Covid-19 is a respiratory disease. It also attacks the immune system and other aspects of the body's defences, but it is as a lung disease that it has become notoriously efficient. This makes it terrifying to watch sufferers struggling for breath, and survivors left often unable to catch enough breath to speak. A colleague of mine, who survived a potentially deadly attack of the virus and a spell on a ventilator, was advised to do breathing exercises as part of his recovery. He said that the medics also advised him that good breathing etiquette was one way of preparing to be able to face the onslaught of the disease. Whether that is right or not, we don't use much of our lung capacity most of the time. It is good to stand up straight, exhale fully and then inhale to a fuller extent than we normally do.

We need to breathe spiritually too. The Holy Spirit is pictured as God's breath or as a gust of wind, to help us to realise how much we need his presence and power in our lives. In the original picture of God's creating power he is said to have breathed into the nostrils of the first human being and he became a living being.

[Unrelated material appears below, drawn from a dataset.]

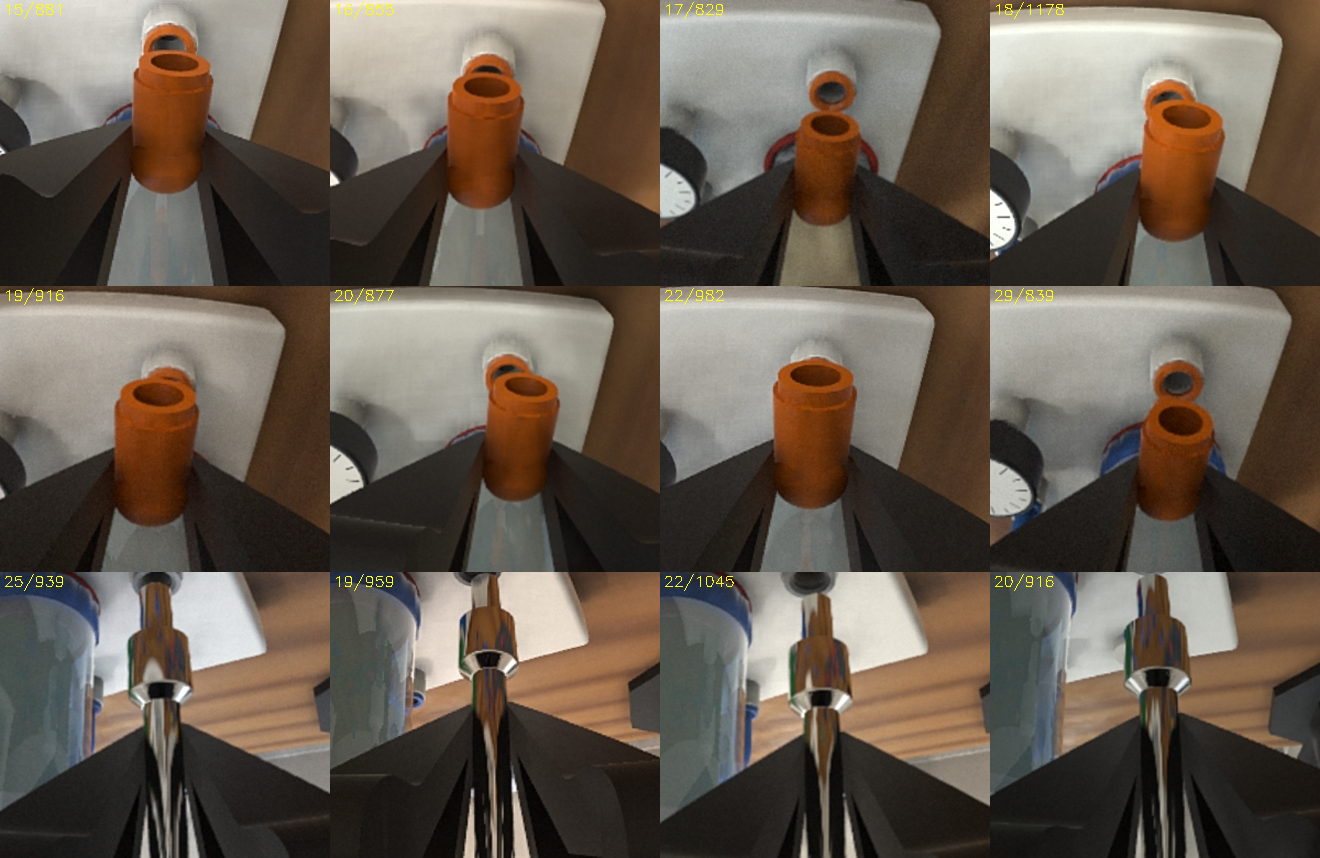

Some believe this is the moment when mankind received its soul or spiritual nature. Whatever, we are spiritual beings and we need God like we need to breathe.

I would never have imagined that I might forget how to breathe. Illness put me into that vulnerable place and I barely escaped with my life. There may be many reasons why we might forget how to have a spiritual life - illness can be one - but there's no time like the present to put that right.

Years ago we used to sing 'Breathe on me breath of God, fill me with life anew'. That still makes sense as a prayer today, especially in the time of a breathing pandemic.